European Convention on the Legal Status of Children born out of Wedlock | |
Location Signed: | Strasbourg |
Date Effective: | 11 August 1978 |
Condition Effective: | 3 ratifications |
Parties: | 26 |
Ratifiers: | 23 |
Depositor: | Secretary General of the Council of Europe |
Citations: | ETS 85 |
Languages: |
The European Convention on the Legal Status of Children born out of Wedlock is a treaty (No. 85) adopted in 1975 under the auspices of the Council of Europe to harmonise the legal status of children born out of wedlock, and promote their equality with children born in wedlock, in the relevant legislation of the Contracting Parties. Accession is open to CoE Member States. As of 2024, it has been signed by 26 countries, and ratified by 23 countries.[1] The Convention imposes an obligation on the Member States to eliminate discriminatory treatment of children born out of wedlock. The Council purposefully uses the term children born out of wedlock instead of illegitimate children. Historically, it is the first adopted multilateral treaty of this type.[2]
The status of children born outside of wedlock is, indirectly, or directly, also treated in provisions of the European Convention on Human Rights (Articles 8, 12 and 14), the European Social Charter (Articles 16, 17), the and the European Convention on Nationality (Articles 5, 6).

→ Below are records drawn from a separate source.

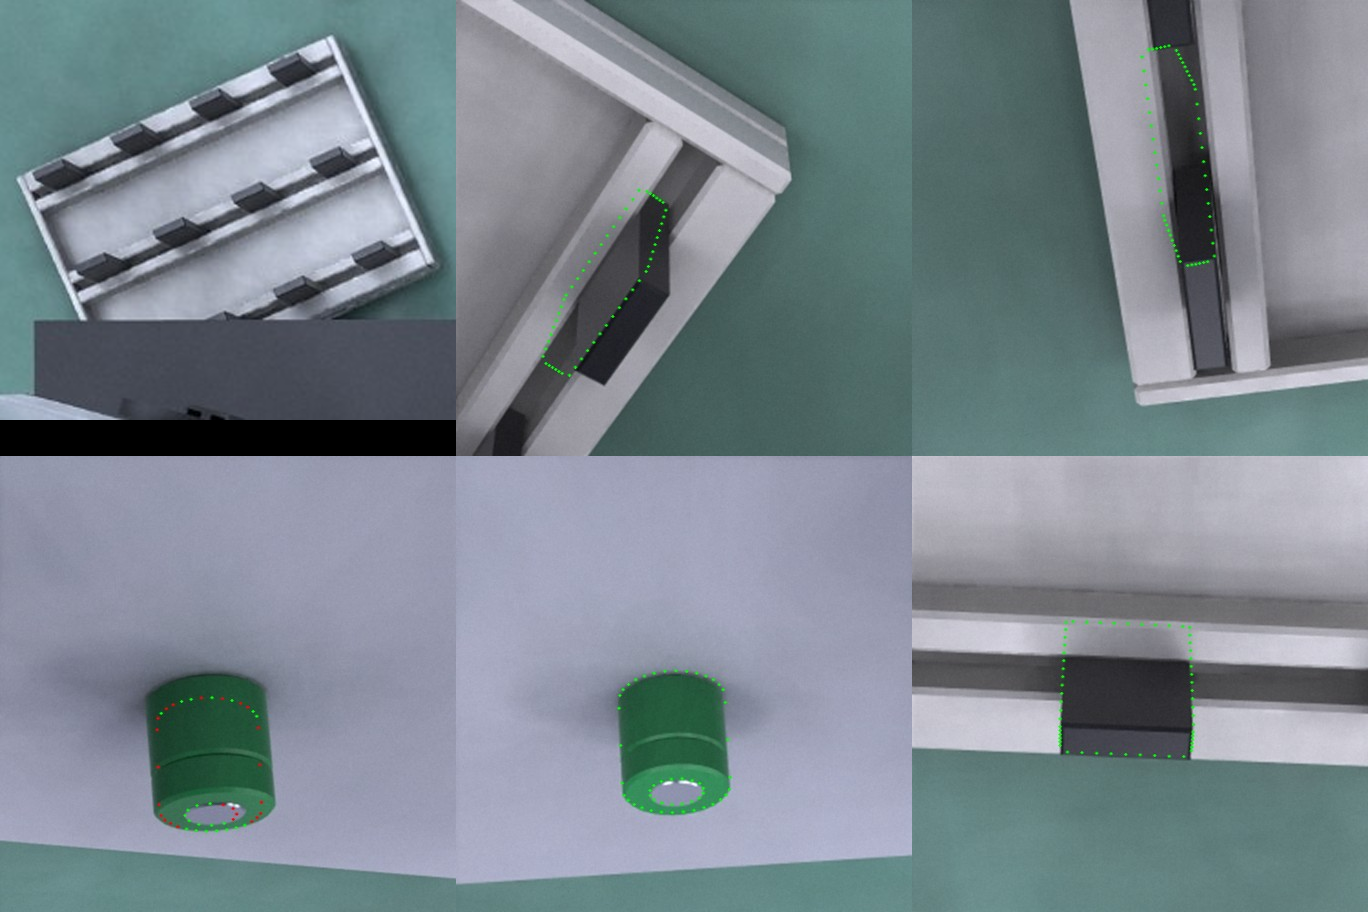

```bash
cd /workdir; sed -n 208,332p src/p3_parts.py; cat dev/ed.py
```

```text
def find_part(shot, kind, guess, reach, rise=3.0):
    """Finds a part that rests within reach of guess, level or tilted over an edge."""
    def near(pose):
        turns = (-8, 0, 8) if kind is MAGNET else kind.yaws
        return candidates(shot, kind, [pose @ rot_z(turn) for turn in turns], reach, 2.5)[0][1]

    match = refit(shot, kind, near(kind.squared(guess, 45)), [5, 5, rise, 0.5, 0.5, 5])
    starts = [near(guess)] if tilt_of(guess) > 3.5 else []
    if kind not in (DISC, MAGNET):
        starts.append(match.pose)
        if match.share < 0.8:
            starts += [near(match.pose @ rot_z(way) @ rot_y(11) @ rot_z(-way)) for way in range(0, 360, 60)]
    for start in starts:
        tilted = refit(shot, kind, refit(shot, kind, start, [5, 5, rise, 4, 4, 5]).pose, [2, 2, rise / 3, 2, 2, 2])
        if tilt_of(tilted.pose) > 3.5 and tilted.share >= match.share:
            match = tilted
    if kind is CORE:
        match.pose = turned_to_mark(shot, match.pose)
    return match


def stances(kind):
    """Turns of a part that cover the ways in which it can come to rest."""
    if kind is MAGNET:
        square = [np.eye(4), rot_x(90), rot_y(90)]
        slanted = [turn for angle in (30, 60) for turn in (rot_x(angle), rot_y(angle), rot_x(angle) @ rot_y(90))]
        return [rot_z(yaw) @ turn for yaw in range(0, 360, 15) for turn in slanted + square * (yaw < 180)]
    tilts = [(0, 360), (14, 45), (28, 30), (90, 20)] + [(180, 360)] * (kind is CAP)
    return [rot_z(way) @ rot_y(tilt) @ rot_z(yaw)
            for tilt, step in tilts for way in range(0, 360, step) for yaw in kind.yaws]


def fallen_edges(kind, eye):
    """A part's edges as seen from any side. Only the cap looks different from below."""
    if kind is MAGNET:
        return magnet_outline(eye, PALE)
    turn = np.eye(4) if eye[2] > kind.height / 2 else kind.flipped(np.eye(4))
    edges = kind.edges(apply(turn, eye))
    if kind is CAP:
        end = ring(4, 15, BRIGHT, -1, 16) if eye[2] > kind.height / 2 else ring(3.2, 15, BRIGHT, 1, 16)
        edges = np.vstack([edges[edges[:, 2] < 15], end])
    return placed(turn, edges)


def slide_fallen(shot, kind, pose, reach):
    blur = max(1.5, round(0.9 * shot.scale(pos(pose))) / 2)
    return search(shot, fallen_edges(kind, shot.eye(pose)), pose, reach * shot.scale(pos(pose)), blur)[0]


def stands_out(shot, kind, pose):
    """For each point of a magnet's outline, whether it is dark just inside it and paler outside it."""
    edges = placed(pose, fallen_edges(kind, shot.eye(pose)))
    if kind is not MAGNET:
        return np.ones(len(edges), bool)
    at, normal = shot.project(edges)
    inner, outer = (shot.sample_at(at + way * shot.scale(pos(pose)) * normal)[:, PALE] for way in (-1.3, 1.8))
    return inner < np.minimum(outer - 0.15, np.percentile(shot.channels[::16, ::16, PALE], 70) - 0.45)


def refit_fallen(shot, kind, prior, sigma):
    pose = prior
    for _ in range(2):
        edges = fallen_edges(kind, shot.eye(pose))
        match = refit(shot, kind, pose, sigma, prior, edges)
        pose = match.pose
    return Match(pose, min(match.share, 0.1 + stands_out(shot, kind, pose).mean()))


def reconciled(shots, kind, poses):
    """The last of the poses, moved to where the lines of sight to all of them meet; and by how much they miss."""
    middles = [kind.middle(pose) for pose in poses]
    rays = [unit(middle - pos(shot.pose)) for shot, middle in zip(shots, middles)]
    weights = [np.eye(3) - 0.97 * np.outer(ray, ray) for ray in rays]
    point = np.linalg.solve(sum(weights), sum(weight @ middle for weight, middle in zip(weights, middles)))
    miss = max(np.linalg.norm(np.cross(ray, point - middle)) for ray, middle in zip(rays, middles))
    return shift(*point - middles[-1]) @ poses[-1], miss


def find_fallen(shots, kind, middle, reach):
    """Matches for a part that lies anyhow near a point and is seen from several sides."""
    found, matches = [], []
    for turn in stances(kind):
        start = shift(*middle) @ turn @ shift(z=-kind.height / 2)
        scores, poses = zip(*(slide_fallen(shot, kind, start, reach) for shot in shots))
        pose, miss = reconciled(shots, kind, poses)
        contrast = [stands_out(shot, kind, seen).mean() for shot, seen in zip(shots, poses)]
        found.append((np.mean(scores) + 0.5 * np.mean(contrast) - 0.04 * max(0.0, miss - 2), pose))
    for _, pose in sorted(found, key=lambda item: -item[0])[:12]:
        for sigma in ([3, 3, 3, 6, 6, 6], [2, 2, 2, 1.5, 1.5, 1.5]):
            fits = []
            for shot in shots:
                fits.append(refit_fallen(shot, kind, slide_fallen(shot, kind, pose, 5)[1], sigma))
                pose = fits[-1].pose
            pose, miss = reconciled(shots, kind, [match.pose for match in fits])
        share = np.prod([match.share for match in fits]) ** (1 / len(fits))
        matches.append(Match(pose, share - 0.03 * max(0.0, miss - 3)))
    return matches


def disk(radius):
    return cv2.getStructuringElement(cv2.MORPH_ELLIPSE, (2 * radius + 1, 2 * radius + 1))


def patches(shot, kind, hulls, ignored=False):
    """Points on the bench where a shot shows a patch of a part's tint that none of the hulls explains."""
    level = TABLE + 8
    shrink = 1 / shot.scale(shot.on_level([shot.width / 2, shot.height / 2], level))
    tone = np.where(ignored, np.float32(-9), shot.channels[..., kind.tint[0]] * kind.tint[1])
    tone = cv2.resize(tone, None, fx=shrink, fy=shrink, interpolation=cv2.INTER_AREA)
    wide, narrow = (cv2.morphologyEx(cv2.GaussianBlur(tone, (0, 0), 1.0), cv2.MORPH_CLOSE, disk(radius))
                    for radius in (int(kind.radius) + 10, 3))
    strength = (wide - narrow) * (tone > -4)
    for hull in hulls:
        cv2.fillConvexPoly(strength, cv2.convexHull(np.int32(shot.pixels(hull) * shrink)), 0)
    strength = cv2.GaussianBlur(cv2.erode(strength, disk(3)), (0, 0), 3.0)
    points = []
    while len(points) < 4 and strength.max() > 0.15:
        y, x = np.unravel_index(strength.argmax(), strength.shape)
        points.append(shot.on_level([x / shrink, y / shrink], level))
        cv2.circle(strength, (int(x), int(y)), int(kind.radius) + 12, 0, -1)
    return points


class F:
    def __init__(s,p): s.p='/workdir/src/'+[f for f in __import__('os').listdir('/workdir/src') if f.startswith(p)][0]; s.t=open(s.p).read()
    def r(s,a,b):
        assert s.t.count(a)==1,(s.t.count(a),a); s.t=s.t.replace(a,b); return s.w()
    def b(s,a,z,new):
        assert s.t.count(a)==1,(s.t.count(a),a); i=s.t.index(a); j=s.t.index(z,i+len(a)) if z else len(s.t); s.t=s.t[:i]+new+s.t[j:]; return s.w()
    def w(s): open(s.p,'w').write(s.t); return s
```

The convention is one of the early, significant instruments in family law, especially on matters involving children, of the Council of Europe. The convention is a part of a set of other Council Treaties on matters involving children: the European Convention on the Adoption of Children, the European Convention on Recognition and Enforcement of Decisions Concerning Custody of Children and on Restoration of Custody of Children, the European Convention on the Exercise of Children's Rights, the Convention on Contact concerning Children, the Council of Europe Convention on the Protection of Children against Sexual Exploitation and Sexual Abuse. The Parliamentary Assembly of the Council of Europe, and the Committee of Ministers of the Council of Europe, have also adopted a slew of recommendations. Three committees deal with the legal protection of children, in part or in full: Committee of Experts on Family Law (CJ-FA) – the most relevant – Convention Committee on the Custody Convention (T-CC), and the Committee of Experts on Nationality (CJ-NA) Other bodies of the Council concerned with this area of the law are the Conference of European Ministers of Justice, and the European Conference on Family Law. Additionally, some of the council's Colloquies on European law have been devoted to family law.[3]
European jurisdictions had recognised the concept of legitimate and illegitimate children, who had different legal status, and rights. This started to change through the rulings of the European Court of Human Rights (ECHR), and the legislative work of the council. This occurred concurrently with national reforms intended to reduce or eliminate inequalities between children born out of wedlock and children born in wedlock, and to abolish the distinction between legitimate and illegitimate children.
Germany adopted the Law on the Legal Status of Children Born out of Wedlock/Children Born outside Marriage (Legal Status) in 1969, or Non-marriage Law, for short.[4] The Law on Family Matters of 16 December 1997[5] further enhanced the legal protections, but a disadvantage remained with regard to illegitimate children born before 1949. Even if recognized, those children could not be their statutory heirs. This led to the case Brauer v. Germany in 2009, which overturned this inequality.[6]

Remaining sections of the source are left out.